Augusta did not care a straw for de Tokoly. She continued to brood about Nora. The girl was most vulnerable right now, when everything was unfamiliar and she had not had time to learn upper-class manners. If she could be brought to disgrace herself somehow tonight, preferably in front of the Prince of Wales ...
Just as she was thinking about the prince, a great cheer went up outside the house, indicating that the royal party had arrived.
A moment later the prince and Princess Alexandra came in, dressed as King Arthur and Queen Guinevere, followed by their entourage got up as knights in armor and medieval ladies. The band stopped abruptly in the middle of a Strauss waltz and struck up the national anthem. All the guests in the hall bowed and curtsied, and the queue on the staircase dipped like a wave as the royal party came up. The prince was getting fatter every year, Augusta thought as she curtsied to him. She was not sure whether there was any gray in his beard yet, but he was rapidly going bald on top. She always felt sorry for the pretty princess, who had a great deal to put up with from her spendthrift, philandering husband.

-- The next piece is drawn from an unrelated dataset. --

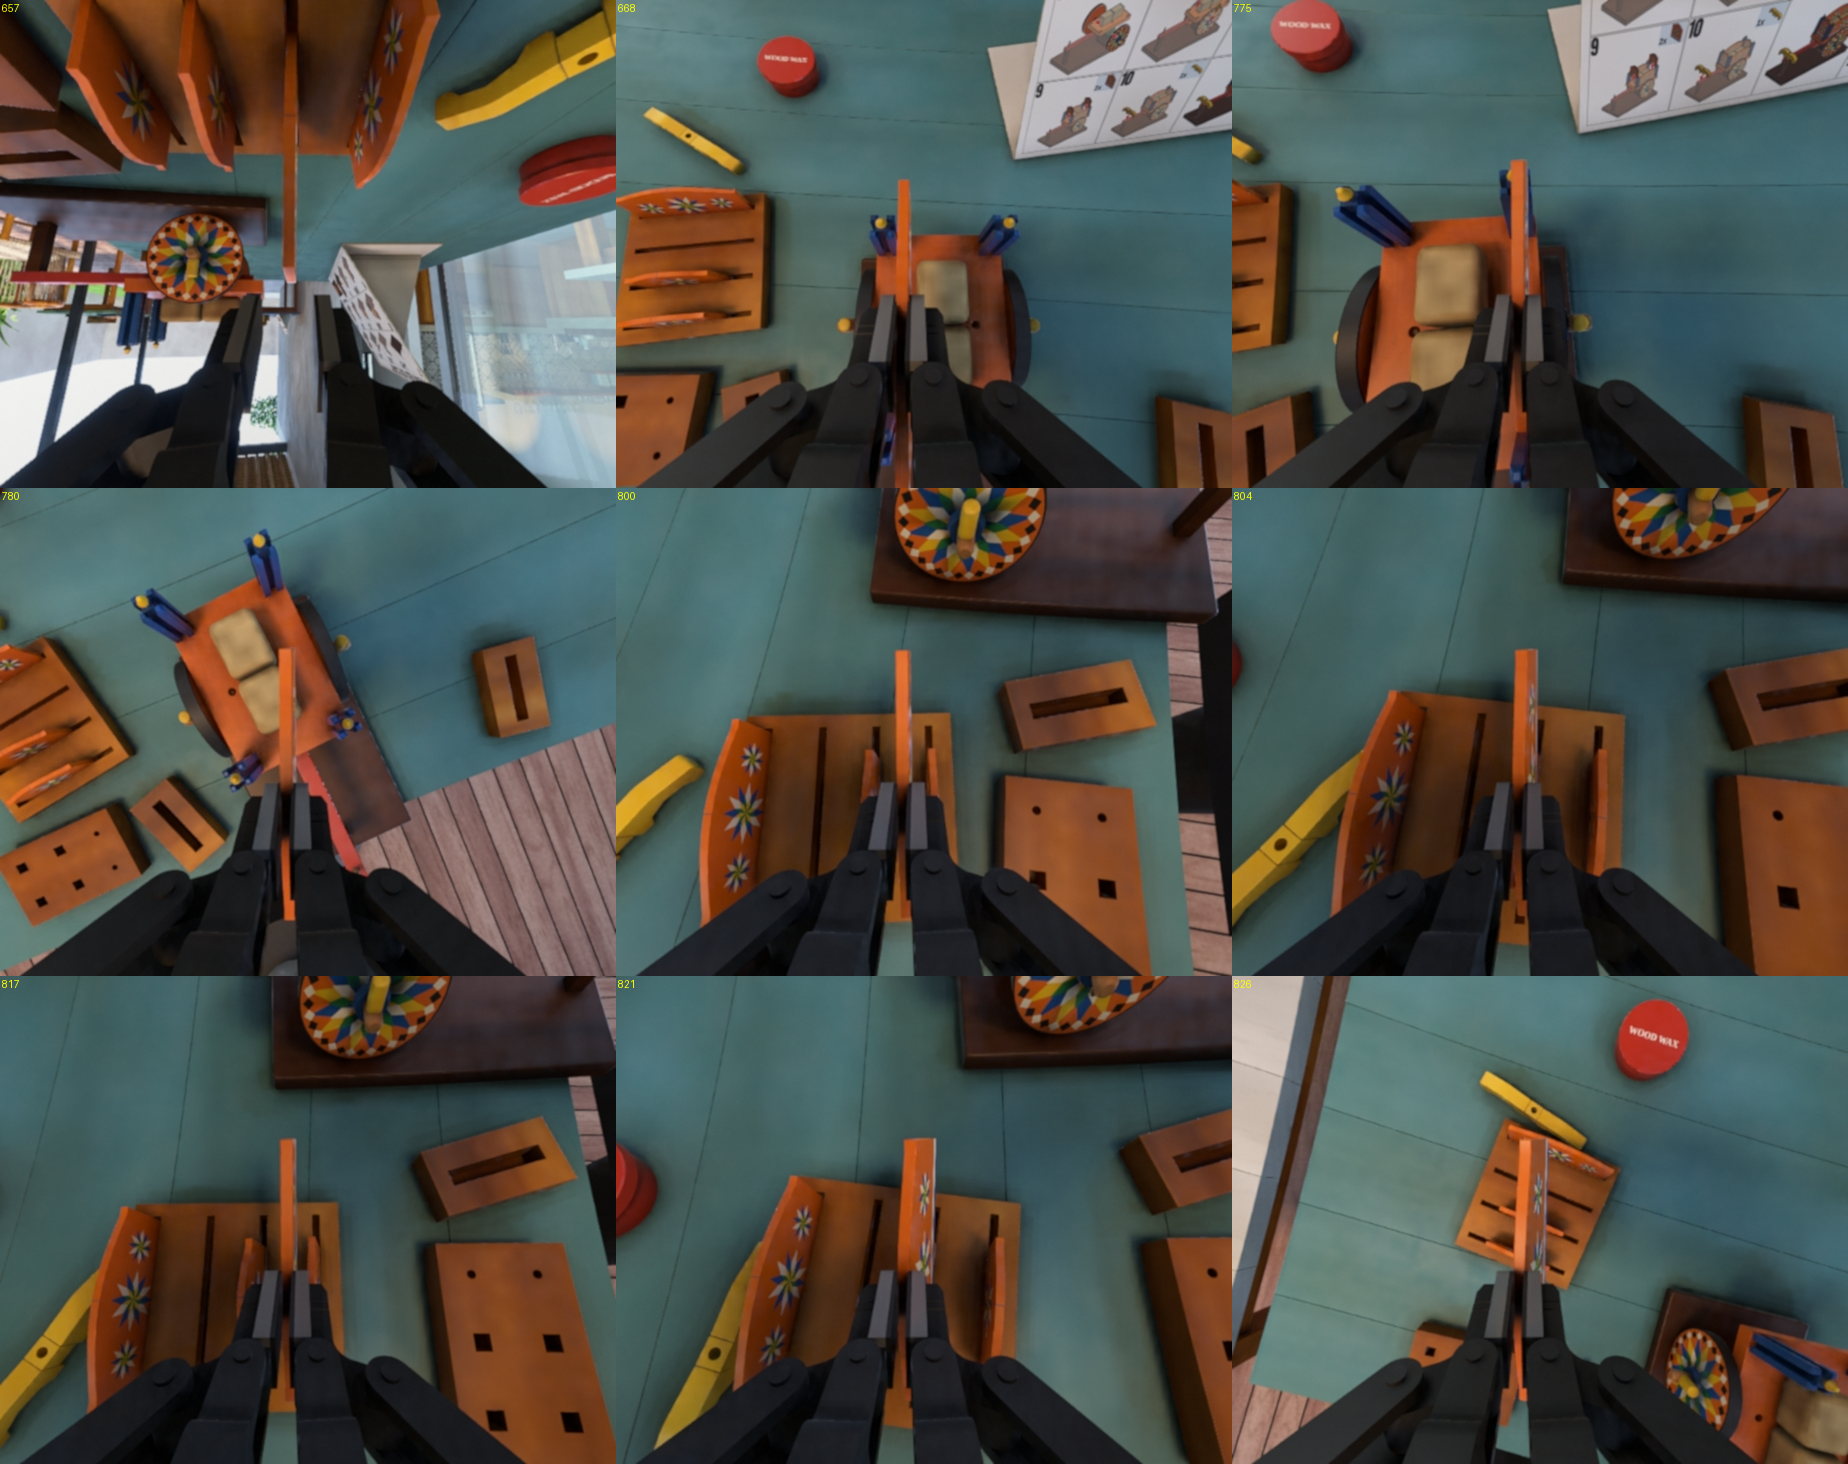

At the top of the stairs, the duke and duchess welcomed their royal guests and ushered them into the ballroom. The guests on the staircase surged forward to follow them.
Inside the long ballroom, masses of flowers from the hothouse at the Tenbigh's country home were banked up all around the walls, and the light from a thousand candles glittered back from the tall mirrors between the windows. The footmen handing round champagne were dressed as Elizabethan courtiers in doublet and hose. The prince and princess were ushered to a dais at the end of the room. It had been arranged that some of the more spectacular costumes should pass in front of the royal party in procession, and as soon as the royals were seated the first group came in from the salon. A crush formed near the dais, and Augusta found herself shoulder-to-shoulder with Count de Tokoly.
"What a delightful girl your nephew's wife is, Mrs. Pilaster," he said.
Augusta gave him a frosty smile. "How generous you are to say so, Count."
He raised an eyebrow. "Do I detect a note of dissent? No doubt you would have preferred young Hugh to choose a bride from his own class."
"You know the answer to that without my telling you."
"But her charm is irresistible."
"Doubtless."
"I shall ask her to dance later on. Do you think she will accept?"